Jack Ritter, "An Efficient Bounding Sphere" in Graphic Gems (1990)

1. 在三维点集S中找到较远的两点,构成一个初始包围球估计B0。该球可以如是求:遍历S,求出其中x坐标最大/最小、y最大/最小及z最大/最小的3对点,然后取其中距离最大的一对,以其二点连线中点为球心C0,距离的一半为初始半径R0
2. 然后再次遍历S,逐一测试S中其他点是否处于B中;
3. 如果点Pk处于Bk中,则继续测试下一个点Pk+1
4. 如果Pk不处于Bk中,则:作Bk的球心Ck与Pk的连线矢量(Ck,Pk),并反向延长至与Bk相交,交点为Qk,以连线(Qk,Pk)的中点为新的球心Ck+1,其距离的一半为新的球半径Rk+1,构成新的包围球Bk+1,不难发现,Bk与Bk+1相切于Qk
5. 上述过程迭代至所有S中的P点遍历完为止。
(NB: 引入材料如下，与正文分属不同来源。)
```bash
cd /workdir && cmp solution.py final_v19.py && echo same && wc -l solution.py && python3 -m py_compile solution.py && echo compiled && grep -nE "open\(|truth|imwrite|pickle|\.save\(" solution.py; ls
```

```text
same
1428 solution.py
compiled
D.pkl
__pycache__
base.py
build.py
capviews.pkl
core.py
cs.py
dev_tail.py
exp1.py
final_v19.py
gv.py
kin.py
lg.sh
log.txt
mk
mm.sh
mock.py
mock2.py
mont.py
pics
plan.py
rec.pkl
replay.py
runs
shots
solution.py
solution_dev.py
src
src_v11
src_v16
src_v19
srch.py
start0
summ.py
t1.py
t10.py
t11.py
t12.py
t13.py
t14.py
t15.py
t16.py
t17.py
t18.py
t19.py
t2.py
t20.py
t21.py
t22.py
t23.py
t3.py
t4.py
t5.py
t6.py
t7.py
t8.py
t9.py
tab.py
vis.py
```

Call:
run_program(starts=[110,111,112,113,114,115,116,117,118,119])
以上近似算法可扩展到n维空间。
6. 该算法特点:快速,且包围球几乎最小,虽不能保证绝对最小,但绝对优于基于包围盒算出来的解



According to Jack Ritter a near-optimal sphere can be created by:
1) Finding the minimal and maximal vertices along each axis (x,y,z).
2) For those three pairs chose the one pair which has the largest distance.
3) The center of the sphere is the midpoint between those two vertices and its radius is half the distance between them.
4) Go through all vertices again, if you find a vertex whose distance (d) is greater than the radius (r), move the sphere towards this vertex by (d-r)/2 and then set the new sphere radius to (d+r)/2.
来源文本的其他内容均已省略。